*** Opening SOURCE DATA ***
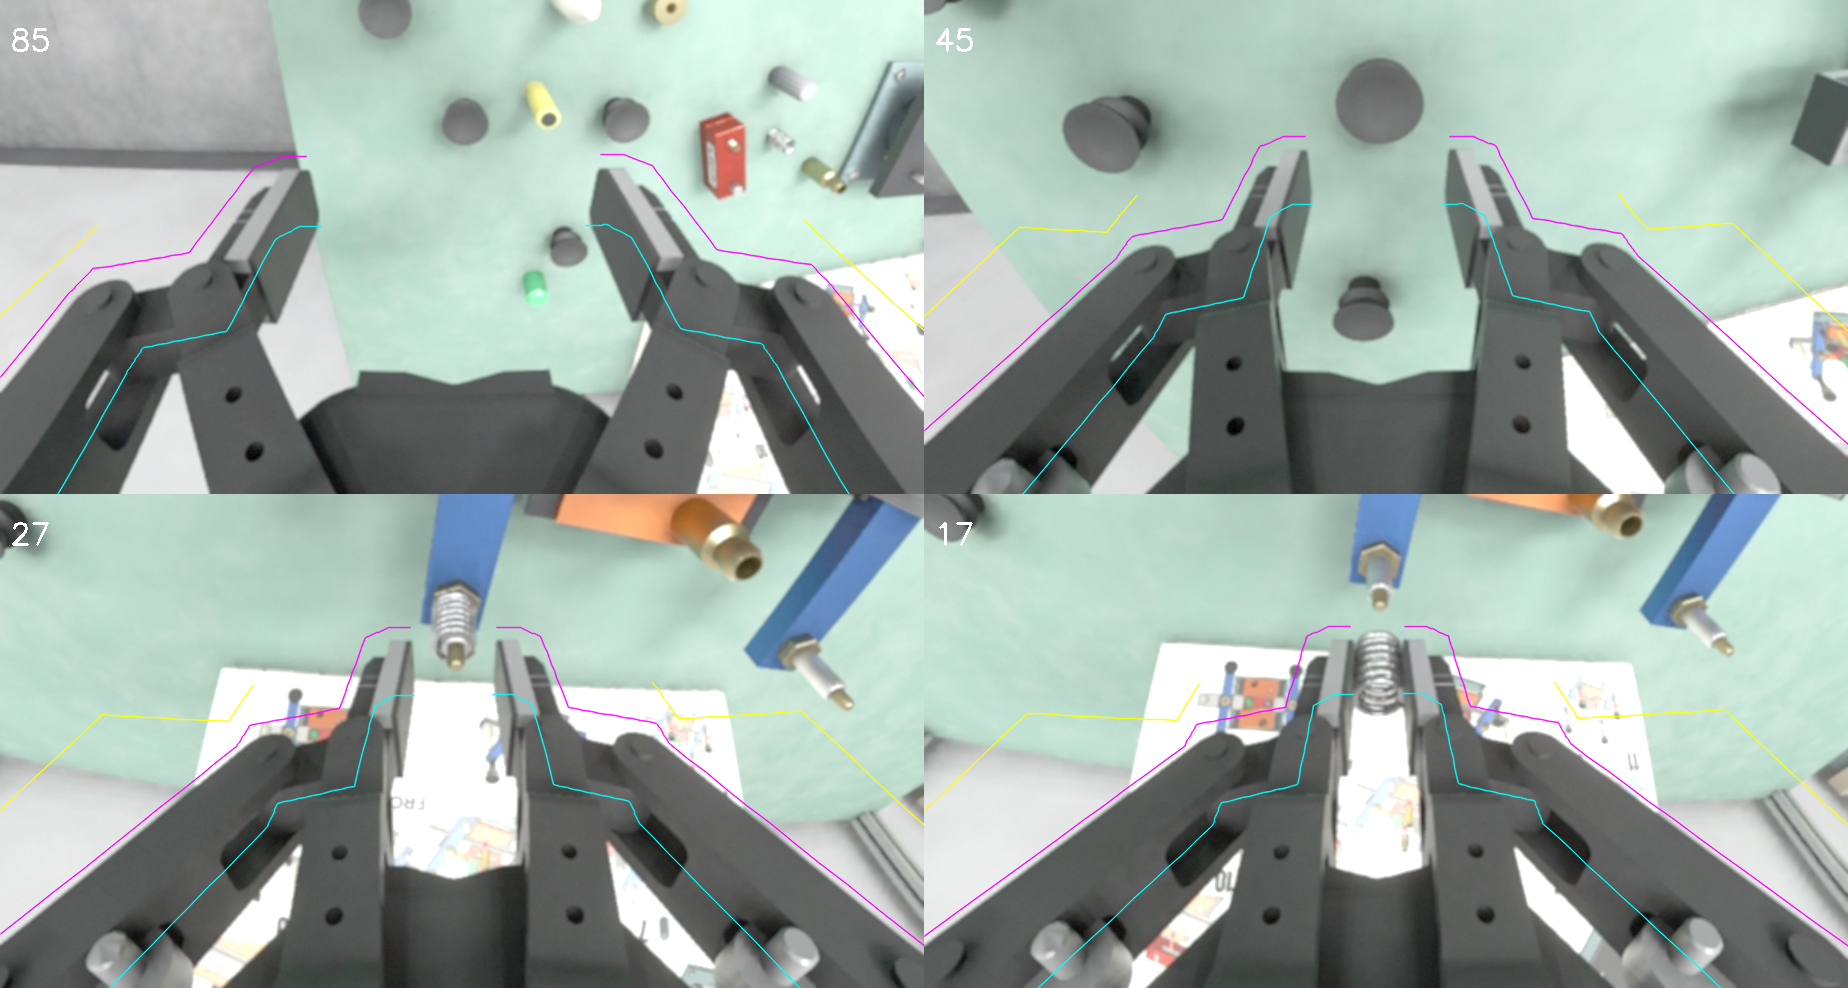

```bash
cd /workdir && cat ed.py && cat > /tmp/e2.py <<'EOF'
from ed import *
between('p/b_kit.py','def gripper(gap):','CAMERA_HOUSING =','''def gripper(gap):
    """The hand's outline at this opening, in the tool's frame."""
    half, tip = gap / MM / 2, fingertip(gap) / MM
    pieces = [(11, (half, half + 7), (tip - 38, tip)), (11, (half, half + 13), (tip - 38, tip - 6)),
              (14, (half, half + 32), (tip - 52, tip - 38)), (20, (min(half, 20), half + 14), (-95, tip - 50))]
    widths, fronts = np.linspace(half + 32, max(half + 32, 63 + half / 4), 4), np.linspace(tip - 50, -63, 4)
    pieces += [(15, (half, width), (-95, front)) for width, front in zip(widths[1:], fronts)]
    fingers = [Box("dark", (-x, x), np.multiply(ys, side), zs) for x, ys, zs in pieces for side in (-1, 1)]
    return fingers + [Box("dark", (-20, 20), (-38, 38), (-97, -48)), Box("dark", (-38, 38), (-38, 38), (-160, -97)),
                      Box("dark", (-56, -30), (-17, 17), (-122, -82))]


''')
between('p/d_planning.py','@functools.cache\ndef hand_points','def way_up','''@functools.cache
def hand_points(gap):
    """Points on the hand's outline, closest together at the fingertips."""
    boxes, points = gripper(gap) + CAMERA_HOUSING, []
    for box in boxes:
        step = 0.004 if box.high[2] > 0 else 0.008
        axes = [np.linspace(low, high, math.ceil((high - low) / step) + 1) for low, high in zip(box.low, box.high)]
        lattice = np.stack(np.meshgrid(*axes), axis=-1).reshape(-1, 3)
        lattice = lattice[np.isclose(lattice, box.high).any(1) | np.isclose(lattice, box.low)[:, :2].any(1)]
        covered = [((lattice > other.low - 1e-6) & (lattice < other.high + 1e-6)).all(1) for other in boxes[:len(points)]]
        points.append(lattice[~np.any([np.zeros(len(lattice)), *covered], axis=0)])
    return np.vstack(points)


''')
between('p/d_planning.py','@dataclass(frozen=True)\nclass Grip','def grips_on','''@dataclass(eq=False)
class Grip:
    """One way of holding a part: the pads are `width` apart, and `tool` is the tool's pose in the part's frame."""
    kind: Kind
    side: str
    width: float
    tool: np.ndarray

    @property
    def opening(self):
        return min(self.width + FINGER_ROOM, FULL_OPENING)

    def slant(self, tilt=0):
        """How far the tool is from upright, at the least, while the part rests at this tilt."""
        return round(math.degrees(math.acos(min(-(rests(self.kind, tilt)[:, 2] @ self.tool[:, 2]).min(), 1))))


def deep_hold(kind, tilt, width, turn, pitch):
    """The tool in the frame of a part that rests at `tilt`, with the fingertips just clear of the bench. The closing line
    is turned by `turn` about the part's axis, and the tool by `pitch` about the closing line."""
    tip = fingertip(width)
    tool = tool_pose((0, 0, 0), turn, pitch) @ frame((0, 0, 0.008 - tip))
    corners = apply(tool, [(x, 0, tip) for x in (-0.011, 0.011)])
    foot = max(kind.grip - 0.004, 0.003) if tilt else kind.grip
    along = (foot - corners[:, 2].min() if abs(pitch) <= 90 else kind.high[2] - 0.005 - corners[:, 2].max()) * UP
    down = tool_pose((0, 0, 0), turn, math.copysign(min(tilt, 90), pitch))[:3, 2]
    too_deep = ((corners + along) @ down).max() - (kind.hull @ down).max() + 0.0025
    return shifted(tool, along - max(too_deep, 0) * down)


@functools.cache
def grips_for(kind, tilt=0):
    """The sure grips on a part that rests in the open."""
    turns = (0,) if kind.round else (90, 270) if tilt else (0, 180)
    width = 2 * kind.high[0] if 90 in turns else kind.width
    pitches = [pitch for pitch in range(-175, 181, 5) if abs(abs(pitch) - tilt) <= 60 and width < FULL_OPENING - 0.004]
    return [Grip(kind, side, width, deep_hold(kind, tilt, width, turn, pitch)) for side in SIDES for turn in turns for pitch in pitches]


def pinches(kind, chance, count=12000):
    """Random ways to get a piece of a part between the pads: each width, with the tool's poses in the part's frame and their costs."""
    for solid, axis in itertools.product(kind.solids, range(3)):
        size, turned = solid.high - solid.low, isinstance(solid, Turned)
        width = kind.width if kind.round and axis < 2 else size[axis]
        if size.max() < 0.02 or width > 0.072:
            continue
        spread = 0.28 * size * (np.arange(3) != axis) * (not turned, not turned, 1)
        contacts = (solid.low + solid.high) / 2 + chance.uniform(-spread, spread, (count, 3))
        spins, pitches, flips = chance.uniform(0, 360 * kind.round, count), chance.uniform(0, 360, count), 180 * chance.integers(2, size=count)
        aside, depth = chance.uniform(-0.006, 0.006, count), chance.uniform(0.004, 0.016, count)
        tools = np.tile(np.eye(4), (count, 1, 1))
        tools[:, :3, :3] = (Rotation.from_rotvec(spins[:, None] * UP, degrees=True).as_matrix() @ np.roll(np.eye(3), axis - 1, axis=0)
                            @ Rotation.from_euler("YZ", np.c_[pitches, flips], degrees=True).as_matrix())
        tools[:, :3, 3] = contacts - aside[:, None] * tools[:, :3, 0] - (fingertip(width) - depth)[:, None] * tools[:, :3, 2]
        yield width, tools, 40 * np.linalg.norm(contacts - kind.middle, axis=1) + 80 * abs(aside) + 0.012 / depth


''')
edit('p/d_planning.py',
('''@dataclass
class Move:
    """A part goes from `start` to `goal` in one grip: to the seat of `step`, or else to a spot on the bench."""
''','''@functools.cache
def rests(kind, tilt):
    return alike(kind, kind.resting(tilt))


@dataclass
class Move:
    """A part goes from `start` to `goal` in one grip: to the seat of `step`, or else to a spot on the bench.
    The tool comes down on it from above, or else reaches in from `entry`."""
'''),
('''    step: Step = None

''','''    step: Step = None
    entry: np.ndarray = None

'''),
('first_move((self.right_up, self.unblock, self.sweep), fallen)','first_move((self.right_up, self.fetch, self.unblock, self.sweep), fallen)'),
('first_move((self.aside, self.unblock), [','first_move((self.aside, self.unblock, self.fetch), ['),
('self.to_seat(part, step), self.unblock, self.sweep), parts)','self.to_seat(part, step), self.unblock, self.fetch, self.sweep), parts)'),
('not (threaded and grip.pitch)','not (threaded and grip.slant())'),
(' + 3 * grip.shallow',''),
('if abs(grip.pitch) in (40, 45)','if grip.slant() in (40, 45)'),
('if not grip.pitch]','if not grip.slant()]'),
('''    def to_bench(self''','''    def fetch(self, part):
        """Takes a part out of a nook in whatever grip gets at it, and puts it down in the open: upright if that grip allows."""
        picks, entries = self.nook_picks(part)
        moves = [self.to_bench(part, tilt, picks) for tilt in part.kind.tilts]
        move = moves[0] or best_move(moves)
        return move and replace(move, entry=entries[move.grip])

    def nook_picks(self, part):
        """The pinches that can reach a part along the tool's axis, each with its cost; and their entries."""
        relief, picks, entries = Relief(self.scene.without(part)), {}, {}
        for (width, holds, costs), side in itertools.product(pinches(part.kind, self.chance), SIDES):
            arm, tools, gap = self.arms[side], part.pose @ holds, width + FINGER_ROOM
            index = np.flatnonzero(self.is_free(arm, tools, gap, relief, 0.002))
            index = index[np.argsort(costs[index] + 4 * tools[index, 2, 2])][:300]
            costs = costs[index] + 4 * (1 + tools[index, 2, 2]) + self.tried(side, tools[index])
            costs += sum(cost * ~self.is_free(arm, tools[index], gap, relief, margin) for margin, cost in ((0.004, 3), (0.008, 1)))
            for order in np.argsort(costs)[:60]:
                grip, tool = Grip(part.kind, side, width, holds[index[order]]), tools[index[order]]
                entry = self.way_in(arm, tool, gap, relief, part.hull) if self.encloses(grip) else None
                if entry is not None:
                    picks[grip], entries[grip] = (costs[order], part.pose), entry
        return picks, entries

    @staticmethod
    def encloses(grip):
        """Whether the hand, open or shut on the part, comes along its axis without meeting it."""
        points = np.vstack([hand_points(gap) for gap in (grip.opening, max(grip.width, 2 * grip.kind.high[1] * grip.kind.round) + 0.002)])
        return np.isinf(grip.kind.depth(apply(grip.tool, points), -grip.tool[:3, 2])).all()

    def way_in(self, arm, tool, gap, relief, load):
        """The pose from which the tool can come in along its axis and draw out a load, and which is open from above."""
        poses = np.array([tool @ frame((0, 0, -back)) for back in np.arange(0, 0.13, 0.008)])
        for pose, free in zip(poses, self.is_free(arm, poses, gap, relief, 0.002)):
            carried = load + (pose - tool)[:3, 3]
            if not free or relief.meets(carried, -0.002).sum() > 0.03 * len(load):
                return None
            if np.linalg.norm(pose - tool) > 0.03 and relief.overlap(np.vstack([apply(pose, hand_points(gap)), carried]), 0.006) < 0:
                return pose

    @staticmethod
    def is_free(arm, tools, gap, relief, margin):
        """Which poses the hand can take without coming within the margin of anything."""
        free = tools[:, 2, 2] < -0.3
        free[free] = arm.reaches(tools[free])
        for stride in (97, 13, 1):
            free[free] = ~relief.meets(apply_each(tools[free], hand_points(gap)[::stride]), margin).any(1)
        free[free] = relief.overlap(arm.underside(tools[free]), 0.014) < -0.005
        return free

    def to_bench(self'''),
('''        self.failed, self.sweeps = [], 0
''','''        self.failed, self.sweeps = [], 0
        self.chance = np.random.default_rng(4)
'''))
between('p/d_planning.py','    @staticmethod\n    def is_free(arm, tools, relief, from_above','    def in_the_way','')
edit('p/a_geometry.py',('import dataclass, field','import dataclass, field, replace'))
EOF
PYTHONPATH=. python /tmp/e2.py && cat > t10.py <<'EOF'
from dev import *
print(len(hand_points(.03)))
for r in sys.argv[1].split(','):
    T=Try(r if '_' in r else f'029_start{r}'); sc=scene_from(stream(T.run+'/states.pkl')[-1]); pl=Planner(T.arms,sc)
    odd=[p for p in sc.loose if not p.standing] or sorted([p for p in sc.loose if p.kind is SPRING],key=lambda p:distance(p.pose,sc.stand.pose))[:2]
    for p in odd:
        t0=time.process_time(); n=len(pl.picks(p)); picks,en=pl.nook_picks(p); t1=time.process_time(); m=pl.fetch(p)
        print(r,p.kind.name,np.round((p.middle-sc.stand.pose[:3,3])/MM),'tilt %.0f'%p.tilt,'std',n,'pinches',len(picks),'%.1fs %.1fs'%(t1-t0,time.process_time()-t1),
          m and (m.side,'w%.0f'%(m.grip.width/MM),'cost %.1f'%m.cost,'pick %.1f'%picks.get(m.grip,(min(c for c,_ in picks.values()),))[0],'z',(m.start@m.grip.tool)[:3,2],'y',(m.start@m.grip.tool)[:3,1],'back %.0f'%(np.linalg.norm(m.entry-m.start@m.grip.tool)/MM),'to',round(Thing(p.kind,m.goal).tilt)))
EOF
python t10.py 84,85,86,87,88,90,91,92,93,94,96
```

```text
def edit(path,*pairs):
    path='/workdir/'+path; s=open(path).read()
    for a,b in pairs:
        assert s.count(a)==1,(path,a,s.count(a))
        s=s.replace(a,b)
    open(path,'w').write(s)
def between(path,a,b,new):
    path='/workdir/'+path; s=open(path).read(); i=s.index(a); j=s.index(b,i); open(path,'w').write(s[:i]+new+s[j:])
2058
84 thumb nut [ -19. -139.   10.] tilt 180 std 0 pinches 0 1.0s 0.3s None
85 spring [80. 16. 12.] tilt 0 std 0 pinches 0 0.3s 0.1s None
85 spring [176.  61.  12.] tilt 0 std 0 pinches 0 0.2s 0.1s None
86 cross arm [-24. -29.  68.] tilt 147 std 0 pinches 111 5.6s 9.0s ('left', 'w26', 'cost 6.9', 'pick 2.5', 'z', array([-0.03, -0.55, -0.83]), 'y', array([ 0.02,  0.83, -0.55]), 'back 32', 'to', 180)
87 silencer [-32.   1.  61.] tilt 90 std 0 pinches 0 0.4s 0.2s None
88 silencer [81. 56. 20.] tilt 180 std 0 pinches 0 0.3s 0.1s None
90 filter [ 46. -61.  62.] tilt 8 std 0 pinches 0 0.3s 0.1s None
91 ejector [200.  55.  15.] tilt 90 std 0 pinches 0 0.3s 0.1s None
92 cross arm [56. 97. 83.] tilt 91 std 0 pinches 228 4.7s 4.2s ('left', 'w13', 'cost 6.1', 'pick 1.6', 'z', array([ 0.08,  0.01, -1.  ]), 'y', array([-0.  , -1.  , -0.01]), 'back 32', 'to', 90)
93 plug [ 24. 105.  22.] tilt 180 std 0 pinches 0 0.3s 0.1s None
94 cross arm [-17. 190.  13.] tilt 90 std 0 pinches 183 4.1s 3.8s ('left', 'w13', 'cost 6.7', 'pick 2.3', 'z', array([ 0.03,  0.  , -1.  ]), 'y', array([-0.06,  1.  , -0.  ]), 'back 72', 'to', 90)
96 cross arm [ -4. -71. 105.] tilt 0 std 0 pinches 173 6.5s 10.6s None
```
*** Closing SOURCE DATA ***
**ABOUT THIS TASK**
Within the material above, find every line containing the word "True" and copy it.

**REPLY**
between('p/d_planning.py','@dataclass(frozen=True)\nclass Grip','def grips_on','''@dataclass(eq=False)
        tools[:, :3, :3] = (Rotation.from_rotvec(spins[:, None] * UP, degrees=True).as_matrix() @ np.roll(np.eye(3), axis - 1, axis=0)
                            @ Rotation.from_euler("YZ", np.c_[pitches, flips], degrees=True).as_matrix())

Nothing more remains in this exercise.